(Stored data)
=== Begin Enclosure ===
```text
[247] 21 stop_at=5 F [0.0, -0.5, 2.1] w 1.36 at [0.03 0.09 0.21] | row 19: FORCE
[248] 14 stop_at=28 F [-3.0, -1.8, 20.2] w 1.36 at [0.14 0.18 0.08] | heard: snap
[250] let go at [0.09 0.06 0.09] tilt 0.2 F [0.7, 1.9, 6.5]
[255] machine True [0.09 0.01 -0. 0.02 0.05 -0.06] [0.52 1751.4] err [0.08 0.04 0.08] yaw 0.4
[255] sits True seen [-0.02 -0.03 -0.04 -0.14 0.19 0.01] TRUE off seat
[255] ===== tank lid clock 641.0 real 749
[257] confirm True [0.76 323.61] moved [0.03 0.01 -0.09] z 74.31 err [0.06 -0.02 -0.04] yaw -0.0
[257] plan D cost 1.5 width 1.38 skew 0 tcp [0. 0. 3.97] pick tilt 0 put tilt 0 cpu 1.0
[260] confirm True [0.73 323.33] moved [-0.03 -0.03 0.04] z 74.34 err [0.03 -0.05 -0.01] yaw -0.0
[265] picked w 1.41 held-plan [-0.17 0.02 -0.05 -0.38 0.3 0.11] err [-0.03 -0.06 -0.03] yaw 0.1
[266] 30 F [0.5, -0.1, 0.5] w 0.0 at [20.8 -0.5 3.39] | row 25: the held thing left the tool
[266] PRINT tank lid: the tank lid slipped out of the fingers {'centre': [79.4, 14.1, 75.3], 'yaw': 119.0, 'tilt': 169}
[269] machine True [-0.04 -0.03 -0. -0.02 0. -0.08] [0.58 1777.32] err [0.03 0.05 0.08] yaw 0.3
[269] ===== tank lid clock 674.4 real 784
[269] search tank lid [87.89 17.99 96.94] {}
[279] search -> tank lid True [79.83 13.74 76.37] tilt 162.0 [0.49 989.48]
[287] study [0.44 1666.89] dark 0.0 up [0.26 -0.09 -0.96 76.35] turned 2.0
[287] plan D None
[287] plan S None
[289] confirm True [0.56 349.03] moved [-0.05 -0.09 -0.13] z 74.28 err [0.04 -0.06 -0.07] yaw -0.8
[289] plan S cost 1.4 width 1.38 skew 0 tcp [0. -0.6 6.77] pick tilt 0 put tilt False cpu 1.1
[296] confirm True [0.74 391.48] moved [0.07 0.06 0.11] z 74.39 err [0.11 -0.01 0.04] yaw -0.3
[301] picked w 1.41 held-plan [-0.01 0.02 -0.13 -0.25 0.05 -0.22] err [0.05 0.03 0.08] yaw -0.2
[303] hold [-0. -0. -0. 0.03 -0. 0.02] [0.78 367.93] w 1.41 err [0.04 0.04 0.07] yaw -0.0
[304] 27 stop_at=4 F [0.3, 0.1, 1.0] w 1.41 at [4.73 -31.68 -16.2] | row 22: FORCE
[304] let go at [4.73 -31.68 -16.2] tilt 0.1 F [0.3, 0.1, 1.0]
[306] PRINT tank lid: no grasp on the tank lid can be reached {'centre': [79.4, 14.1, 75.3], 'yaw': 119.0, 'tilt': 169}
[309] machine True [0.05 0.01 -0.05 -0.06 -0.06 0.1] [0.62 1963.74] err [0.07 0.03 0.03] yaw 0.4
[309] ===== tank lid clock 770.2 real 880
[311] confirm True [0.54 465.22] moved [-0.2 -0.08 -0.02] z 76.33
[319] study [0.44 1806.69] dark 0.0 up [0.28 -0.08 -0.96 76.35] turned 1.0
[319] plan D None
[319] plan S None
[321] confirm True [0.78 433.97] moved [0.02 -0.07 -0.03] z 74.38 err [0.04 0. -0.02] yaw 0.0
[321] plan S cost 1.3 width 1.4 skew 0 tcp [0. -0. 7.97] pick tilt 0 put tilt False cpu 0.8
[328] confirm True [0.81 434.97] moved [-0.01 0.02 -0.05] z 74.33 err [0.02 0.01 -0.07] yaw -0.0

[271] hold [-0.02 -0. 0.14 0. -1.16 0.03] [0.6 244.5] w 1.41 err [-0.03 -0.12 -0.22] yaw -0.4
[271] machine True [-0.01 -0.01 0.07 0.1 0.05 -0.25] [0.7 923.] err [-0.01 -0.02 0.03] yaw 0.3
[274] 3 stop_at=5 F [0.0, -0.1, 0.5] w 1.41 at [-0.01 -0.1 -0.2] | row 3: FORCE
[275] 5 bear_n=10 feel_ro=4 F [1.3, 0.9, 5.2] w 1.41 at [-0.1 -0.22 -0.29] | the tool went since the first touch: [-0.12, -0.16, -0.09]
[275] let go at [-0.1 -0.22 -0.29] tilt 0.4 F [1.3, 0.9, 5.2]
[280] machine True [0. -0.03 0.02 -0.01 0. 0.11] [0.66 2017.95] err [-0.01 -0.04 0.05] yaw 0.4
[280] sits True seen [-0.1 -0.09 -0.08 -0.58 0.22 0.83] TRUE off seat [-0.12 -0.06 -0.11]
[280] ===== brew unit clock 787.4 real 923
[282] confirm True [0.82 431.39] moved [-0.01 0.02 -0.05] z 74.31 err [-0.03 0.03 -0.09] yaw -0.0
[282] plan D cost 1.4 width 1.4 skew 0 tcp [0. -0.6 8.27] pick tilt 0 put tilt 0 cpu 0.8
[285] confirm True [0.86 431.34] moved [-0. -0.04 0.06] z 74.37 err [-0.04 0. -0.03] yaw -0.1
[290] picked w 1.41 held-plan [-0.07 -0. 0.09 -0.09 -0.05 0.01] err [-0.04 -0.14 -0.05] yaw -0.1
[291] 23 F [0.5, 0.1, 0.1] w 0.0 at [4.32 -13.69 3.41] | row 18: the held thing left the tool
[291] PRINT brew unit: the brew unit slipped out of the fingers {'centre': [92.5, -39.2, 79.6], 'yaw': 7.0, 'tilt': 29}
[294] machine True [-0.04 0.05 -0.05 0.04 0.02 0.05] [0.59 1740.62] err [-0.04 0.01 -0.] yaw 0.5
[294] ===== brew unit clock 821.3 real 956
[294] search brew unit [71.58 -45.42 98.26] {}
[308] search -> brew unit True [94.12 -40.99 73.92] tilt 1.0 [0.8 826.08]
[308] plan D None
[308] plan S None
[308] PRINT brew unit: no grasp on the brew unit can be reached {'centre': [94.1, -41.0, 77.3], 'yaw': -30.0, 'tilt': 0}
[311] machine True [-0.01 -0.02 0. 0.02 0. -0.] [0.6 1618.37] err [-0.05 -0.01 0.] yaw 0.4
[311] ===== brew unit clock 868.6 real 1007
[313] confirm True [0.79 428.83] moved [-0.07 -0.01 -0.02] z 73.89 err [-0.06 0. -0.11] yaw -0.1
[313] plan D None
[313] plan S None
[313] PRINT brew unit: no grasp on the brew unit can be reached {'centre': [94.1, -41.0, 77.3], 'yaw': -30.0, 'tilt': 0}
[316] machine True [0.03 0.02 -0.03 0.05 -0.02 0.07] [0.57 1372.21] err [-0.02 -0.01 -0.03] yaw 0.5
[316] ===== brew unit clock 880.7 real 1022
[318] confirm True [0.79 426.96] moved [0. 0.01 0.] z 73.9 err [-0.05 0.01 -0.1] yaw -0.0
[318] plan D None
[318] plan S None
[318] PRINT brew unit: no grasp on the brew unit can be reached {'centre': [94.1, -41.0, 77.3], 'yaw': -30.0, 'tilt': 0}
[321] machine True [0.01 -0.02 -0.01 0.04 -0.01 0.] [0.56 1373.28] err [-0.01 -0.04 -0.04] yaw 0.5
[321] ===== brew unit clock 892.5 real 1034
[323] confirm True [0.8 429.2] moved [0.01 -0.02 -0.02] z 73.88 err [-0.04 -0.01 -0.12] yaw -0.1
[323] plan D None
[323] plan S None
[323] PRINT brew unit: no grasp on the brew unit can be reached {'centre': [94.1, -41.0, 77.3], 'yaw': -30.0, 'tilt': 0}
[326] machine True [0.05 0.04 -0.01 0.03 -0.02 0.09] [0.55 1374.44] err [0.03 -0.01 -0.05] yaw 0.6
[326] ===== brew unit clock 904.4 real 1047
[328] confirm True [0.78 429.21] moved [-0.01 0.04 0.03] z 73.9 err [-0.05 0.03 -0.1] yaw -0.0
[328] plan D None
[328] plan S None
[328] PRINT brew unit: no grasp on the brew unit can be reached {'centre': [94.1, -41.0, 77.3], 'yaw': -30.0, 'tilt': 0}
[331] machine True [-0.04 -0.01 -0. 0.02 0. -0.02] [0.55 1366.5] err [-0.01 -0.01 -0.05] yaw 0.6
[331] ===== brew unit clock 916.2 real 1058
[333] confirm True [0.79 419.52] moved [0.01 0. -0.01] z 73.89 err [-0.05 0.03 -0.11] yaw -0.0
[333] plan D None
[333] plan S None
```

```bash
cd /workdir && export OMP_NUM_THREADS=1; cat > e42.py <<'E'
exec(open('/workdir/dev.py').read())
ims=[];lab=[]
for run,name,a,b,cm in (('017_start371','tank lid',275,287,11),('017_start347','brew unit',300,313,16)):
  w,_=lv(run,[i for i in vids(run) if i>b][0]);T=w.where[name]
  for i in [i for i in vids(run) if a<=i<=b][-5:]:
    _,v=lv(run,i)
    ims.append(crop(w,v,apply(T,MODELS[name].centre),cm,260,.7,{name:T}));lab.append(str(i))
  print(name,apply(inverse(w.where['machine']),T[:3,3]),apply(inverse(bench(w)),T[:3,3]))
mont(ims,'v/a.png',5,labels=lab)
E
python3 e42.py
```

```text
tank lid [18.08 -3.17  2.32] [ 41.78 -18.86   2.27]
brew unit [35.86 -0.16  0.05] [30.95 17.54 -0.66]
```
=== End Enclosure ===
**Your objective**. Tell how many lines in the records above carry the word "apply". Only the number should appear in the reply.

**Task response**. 2